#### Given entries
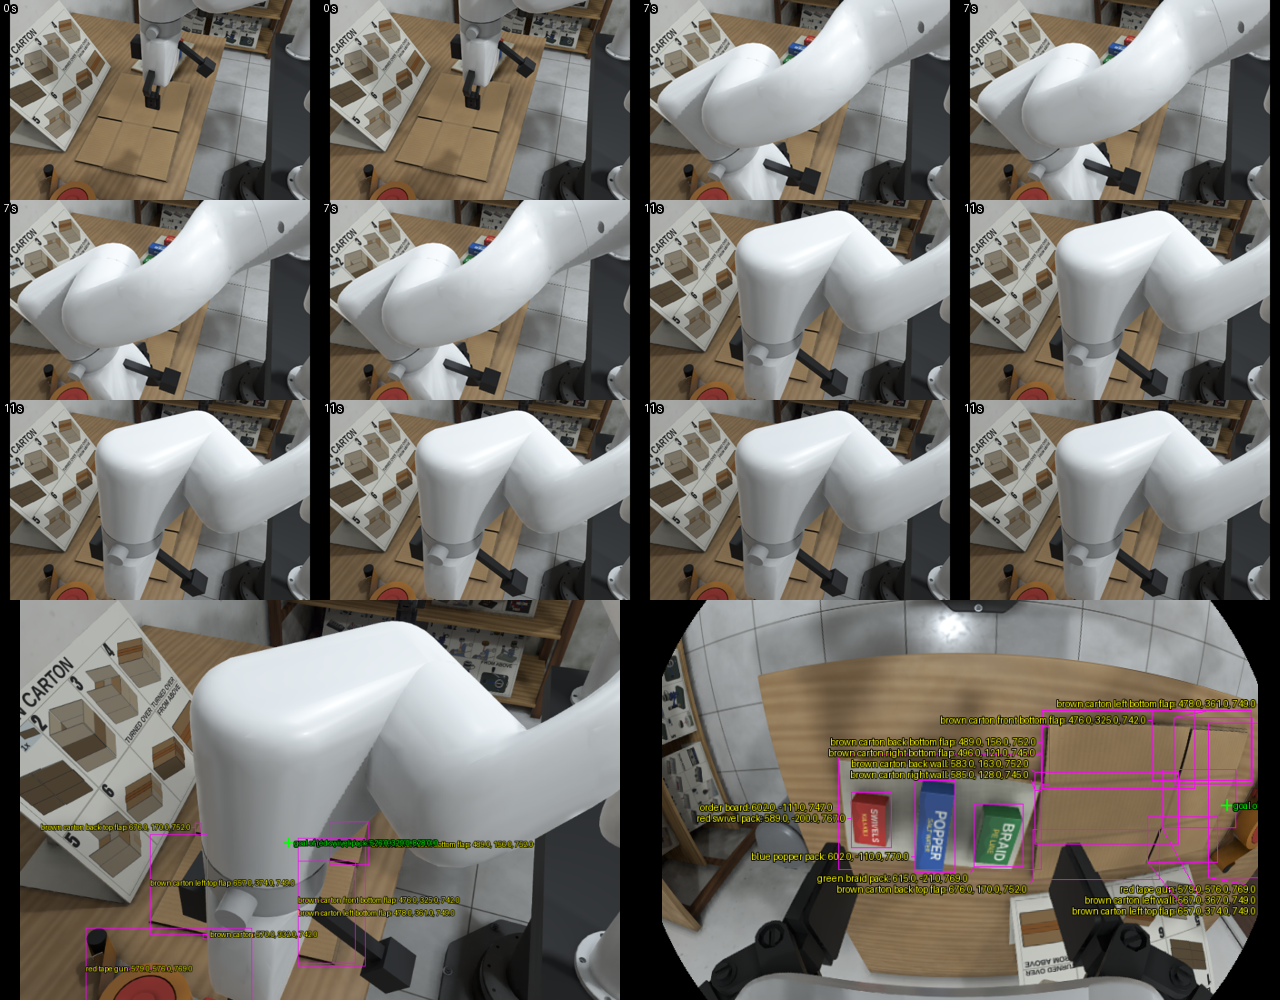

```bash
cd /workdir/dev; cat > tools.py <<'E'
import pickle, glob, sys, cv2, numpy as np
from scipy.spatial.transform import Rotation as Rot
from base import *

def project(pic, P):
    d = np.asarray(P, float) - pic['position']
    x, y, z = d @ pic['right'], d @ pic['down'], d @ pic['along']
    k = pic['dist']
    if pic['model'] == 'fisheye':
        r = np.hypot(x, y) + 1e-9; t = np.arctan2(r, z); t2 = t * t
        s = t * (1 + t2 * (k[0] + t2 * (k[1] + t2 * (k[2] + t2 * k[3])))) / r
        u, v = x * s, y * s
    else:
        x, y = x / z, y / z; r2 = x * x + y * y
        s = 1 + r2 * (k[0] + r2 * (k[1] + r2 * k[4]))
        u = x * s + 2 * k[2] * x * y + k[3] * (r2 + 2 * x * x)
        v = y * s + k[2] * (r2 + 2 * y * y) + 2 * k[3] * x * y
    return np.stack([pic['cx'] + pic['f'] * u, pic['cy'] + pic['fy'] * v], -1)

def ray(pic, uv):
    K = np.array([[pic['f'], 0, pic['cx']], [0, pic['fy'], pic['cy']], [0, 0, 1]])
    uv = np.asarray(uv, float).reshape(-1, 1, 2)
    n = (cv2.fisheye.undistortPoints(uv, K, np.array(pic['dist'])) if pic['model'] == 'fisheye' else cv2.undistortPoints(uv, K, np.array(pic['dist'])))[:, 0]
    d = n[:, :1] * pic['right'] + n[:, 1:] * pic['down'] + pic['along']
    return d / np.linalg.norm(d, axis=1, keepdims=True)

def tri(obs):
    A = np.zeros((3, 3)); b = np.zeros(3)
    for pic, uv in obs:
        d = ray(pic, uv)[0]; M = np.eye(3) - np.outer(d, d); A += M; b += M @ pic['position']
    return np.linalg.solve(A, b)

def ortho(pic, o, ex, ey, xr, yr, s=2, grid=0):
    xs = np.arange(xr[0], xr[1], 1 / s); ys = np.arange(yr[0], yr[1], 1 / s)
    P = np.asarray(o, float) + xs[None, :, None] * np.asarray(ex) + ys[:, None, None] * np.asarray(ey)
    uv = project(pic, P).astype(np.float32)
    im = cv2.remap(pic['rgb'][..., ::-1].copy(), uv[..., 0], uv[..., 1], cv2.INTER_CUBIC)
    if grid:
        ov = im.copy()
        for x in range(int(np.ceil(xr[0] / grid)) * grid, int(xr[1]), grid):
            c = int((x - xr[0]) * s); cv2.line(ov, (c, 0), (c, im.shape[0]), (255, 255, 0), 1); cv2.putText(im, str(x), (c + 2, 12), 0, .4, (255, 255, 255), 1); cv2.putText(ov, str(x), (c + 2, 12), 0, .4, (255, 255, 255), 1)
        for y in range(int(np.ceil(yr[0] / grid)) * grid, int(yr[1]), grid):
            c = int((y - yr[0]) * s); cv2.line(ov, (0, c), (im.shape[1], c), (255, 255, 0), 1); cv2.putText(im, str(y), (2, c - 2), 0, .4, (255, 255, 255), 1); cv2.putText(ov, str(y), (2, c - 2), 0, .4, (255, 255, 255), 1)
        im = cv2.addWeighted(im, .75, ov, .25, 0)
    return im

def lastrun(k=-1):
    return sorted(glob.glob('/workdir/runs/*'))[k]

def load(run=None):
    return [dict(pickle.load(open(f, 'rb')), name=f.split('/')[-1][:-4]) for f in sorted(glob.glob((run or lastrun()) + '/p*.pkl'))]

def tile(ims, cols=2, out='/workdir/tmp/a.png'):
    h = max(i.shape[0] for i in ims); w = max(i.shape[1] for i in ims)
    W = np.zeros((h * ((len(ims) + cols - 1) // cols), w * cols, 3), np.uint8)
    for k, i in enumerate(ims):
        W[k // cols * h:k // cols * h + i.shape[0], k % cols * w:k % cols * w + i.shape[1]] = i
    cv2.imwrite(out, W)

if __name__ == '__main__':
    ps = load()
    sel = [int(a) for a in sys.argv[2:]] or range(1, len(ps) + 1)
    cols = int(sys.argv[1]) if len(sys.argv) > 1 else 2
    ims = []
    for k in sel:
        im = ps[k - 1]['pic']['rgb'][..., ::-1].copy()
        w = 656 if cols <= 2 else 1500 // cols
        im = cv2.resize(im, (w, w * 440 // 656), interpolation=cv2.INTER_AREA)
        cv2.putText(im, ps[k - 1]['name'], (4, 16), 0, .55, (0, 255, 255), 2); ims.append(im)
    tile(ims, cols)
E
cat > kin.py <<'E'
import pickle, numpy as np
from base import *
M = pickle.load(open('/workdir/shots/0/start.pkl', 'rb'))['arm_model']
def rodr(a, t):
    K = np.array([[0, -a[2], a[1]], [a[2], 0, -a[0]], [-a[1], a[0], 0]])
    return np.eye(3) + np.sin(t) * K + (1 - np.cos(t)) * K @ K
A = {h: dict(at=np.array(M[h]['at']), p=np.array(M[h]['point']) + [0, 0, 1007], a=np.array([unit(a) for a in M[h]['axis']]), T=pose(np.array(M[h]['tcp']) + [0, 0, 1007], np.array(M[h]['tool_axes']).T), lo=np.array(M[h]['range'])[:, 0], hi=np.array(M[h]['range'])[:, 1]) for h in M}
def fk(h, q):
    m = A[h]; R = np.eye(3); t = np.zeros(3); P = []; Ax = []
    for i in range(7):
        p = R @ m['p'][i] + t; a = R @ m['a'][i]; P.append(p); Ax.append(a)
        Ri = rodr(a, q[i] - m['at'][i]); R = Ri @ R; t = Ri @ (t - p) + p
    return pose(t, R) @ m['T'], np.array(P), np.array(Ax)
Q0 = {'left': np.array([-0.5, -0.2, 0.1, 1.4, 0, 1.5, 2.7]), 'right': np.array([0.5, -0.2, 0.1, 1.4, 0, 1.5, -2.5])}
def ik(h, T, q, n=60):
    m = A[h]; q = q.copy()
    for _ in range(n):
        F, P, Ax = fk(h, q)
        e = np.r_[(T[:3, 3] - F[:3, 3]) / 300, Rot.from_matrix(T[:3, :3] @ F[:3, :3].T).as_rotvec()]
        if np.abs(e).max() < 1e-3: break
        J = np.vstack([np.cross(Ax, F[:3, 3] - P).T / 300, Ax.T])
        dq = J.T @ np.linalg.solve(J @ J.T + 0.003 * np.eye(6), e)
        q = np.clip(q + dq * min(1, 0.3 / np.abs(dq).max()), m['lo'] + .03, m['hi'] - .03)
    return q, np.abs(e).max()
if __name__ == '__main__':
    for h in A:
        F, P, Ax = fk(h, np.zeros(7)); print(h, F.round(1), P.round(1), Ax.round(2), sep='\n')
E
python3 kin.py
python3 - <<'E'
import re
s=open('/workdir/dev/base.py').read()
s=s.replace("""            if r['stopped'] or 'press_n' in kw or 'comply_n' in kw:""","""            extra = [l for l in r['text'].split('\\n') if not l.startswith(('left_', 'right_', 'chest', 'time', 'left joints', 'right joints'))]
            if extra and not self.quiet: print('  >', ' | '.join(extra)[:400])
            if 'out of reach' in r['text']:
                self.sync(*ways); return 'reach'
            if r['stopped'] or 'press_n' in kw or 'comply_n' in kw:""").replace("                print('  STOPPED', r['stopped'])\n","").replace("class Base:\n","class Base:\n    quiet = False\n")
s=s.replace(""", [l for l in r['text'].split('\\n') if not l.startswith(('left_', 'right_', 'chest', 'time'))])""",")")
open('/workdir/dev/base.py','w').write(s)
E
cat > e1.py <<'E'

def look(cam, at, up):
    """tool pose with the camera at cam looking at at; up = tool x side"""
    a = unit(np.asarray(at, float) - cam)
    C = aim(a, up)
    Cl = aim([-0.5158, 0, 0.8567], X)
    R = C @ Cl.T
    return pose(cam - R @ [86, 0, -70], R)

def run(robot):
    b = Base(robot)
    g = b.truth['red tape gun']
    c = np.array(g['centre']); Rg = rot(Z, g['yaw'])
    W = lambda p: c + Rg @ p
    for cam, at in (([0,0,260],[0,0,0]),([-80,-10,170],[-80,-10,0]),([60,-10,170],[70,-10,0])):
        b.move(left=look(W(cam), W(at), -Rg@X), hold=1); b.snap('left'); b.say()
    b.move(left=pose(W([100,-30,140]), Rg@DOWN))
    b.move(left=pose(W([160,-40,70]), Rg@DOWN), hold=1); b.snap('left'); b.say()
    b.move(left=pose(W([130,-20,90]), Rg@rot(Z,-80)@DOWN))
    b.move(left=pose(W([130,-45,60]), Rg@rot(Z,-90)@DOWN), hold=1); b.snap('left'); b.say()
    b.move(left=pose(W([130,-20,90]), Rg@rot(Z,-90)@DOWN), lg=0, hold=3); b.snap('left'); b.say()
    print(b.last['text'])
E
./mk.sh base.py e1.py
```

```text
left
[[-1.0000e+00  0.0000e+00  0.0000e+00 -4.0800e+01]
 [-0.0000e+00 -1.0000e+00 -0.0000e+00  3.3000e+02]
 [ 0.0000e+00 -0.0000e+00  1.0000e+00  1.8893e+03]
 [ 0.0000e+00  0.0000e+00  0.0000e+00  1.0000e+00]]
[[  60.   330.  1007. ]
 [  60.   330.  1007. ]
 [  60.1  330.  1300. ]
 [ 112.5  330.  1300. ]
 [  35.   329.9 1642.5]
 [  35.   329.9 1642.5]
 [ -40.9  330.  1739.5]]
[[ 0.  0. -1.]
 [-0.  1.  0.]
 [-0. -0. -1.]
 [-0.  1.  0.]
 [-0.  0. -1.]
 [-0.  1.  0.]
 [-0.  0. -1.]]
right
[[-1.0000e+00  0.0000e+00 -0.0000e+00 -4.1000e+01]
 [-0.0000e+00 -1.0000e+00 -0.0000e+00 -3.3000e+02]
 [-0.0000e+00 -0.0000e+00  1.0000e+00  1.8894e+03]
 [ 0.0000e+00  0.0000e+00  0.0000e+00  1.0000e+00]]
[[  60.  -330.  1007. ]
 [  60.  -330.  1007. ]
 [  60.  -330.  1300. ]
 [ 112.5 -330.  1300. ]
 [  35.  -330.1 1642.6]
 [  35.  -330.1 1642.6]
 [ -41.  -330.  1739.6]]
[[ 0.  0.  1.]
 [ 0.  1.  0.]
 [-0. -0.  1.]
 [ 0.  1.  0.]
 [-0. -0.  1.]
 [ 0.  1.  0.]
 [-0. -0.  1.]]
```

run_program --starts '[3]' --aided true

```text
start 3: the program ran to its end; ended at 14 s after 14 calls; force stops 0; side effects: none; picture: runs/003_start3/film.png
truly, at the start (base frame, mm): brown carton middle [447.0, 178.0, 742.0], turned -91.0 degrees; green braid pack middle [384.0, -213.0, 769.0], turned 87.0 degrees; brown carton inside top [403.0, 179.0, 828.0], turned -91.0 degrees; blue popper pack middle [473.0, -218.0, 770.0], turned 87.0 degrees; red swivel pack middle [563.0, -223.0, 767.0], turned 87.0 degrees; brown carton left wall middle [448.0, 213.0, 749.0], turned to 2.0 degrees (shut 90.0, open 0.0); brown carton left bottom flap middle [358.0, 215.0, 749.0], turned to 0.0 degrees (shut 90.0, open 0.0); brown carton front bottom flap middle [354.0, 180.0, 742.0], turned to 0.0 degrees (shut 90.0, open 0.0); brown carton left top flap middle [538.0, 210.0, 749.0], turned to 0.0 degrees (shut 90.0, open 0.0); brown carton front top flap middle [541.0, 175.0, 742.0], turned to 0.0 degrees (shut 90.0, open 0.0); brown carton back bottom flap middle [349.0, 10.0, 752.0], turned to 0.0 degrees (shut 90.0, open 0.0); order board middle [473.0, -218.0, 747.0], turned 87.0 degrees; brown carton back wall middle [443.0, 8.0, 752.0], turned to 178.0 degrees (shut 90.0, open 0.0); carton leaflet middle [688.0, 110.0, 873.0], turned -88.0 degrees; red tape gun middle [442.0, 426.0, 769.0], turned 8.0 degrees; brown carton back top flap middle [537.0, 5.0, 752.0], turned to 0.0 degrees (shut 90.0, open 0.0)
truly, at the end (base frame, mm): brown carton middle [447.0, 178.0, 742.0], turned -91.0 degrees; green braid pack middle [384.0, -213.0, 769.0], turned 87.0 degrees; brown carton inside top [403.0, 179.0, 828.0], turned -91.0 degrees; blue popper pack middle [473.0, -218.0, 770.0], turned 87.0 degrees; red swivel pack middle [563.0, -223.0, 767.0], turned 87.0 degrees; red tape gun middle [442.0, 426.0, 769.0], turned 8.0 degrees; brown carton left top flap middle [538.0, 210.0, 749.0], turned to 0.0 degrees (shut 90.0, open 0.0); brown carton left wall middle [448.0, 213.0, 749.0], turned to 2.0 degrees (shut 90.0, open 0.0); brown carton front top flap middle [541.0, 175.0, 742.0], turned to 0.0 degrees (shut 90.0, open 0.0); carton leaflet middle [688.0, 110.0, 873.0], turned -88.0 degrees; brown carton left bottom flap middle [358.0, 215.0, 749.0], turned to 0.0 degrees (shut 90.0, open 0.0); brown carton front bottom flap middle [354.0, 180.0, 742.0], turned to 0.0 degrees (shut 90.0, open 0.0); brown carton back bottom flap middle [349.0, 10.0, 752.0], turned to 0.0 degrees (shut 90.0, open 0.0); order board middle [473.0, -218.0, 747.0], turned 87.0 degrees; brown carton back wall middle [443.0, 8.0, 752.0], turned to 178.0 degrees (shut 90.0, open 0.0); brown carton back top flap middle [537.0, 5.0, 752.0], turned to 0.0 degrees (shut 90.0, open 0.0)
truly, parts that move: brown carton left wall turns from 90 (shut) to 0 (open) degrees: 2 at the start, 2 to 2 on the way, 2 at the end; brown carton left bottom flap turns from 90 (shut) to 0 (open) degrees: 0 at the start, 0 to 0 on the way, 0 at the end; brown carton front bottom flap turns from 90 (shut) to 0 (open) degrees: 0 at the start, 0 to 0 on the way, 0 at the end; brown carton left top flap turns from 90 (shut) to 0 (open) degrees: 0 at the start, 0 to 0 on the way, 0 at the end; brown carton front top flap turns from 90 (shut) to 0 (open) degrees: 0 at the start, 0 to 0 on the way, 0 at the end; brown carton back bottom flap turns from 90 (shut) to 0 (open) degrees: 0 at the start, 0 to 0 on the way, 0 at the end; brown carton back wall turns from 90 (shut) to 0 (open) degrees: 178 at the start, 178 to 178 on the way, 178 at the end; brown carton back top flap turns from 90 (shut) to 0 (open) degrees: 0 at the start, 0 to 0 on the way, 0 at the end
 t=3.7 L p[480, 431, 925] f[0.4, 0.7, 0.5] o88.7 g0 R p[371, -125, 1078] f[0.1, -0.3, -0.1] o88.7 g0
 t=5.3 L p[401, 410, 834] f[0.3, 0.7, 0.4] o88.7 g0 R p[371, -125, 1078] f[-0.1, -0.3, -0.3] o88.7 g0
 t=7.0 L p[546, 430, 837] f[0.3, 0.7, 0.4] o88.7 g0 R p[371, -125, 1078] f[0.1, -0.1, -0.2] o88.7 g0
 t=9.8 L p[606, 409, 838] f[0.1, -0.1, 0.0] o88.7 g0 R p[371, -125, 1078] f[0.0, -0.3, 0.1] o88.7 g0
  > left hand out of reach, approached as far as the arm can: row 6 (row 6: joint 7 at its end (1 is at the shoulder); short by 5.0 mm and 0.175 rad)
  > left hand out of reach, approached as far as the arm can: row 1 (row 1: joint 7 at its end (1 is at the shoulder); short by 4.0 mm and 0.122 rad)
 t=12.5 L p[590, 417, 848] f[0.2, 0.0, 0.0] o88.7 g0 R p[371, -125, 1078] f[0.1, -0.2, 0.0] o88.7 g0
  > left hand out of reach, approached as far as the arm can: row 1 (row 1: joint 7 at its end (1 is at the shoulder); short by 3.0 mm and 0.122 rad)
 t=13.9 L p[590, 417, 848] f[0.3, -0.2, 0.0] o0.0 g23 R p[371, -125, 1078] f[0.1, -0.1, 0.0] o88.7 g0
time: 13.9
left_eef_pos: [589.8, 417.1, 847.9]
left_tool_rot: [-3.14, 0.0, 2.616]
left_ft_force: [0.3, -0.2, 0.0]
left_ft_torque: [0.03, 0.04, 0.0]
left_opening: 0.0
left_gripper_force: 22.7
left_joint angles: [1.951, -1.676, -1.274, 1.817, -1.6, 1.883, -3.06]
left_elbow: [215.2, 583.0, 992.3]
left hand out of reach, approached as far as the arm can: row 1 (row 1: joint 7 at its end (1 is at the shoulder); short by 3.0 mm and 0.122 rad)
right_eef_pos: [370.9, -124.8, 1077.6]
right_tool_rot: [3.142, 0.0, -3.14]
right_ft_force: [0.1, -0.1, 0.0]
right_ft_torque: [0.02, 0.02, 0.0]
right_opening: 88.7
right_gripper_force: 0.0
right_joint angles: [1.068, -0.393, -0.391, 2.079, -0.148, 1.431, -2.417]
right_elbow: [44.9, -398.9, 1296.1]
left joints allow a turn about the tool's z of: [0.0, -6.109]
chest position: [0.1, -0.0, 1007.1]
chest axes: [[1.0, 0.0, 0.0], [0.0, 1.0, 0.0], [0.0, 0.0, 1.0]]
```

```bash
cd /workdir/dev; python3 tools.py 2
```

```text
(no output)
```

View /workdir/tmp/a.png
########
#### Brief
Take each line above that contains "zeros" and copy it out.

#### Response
    A = np.zeros((3, 3)); b = np.zeros(3)
    W = np.zeros((h * ((len(ims) + cols - 1) // cols), w * cols, 3), np.uint8)
    m = A[h]; R = np.eye(3); t = np.zeros(3); P = []; Ax = []
        F, P, Ax = fk(h, np.zeros(7)); print(h, F.round(1), P.round(1), Ax.round(2), sep='\n')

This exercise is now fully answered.